ほら、そうやってすぐ死ぬ。
「俺は金井櫻子とKが愛人関係にあったと言った。間違いないよな?」
「間違いないわ。」しかし、私の感じた違和感には間違っているところがある。
「それを訊いてお前はKをどんな人物だと想像した?」
「40代の変態おやじかしら。」違和感。それは戸倉さんの言動だ。
「そうだろ。ただそれが全然まるっきり違うものだったとしたらどうする?」
「どうするって何よ?」戸倉さんはニュースを見ながら確かに言った。「早く犯人が捕まればいい。

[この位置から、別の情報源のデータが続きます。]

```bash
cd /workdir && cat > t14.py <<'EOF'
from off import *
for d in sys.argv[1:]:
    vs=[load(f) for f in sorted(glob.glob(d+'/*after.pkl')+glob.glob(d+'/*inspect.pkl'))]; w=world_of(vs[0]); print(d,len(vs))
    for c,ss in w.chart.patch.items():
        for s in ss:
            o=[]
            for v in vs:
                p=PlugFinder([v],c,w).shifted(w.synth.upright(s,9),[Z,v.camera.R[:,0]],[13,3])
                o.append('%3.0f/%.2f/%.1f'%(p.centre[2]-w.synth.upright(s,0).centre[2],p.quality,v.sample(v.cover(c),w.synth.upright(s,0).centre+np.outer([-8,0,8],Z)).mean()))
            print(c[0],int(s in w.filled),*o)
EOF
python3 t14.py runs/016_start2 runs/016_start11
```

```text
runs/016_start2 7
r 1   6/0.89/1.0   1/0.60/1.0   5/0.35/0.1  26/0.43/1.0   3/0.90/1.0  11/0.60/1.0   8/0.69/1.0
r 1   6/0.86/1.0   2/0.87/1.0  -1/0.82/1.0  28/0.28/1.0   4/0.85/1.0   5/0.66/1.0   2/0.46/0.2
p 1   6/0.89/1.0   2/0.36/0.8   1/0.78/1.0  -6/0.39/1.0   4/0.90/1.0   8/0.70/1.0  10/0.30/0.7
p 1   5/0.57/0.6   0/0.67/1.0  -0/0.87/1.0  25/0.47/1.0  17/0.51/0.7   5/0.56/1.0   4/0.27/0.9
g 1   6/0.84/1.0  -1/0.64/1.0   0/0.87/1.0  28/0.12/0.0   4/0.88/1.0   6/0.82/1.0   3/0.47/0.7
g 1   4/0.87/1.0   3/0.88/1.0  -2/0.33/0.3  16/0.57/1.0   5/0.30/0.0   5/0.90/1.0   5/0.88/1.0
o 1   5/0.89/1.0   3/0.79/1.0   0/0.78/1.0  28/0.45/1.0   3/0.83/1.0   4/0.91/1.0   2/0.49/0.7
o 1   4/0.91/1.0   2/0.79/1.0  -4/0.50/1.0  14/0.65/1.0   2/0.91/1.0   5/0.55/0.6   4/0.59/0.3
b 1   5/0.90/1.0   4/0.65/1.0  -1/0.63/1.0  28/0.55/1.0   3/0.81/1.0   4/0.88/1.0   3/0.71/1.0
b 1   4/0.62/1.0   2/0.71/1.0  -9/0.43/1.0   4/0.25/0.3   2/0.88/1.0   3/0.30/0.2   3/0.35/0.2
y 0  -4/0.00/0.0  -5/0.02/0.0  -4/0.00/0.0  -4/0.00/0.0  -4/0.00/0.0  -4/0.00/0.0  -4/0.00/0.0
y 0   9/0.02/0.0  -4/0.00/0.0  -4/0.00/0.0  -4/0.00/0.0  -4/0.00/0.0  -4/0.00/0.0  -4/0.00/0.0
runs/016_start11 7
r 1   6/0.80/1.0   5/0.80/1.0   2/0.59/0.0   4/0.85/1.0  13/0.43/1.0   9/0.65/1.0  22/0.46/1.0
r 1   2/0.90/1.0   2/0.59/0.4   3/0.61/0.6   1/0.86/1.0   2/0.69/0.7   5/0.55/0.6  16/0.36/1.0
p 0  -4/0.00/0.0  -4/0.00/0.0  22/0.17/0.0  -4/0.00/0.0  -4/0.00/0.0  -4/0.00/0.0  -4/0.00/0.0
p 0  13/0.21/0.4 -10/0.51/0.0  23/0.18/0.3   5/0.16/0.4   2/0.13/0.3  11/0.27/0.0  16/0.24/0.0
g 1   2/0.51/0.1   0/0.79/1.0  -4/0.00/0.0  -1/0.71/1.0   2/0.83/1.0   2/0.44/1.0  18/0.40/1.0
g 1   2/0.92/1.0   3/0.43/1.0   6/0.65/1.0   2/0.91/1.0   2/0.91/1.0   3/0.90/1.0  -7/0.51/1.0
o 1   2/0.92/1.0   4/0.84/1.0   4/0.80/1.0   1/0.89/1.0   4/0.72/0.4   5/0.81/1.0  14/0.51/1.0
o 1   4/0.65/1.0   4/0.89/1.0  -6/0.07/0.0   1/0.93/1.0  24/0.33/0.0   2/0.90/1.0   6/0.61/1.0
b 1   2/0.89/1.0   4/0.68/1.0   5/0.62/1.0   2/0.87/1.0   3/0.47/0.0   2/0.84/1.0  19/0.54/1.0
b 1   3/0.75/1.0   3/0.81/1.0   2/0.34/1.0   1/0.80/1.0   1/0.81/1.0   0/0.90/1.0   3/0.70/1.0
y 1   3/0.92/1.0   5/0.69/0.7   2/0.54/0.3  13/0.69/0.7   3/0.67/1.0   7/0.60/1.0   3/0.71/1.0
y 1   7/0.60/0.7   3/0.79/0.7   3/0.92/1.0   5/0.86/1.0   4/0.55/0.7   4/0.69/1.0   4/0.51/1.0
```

」と。
「だから、他に考えられることとしては何があるって話だよ!」
「そりゃ、もっと若い男……或いは……。」犯人はボーイだと連日報道されているにもかかわらず、どうしてそんなことを言ったのだろうか……。
「本当に男か?」
「本当に男か……って?」本当のことを知っているから。
本当のこと……? 本当に男か……?
私は血の気が引いていくような感覚に陥った。身震い。怖い。怖いと感じた。
ボーイが犯人ではないと知っている。そして、櫻子の愛人は男ではなく、女の可能性。
「K……K……香……。」
「いいか? お前の傍に居る……」
電話が切れた。しかし、もう十分だった。
それに合致する人物が私のすぐそばにいる。
Kが、すぐそこの部屋でもろこしあんを食べながらのんびりとしている!!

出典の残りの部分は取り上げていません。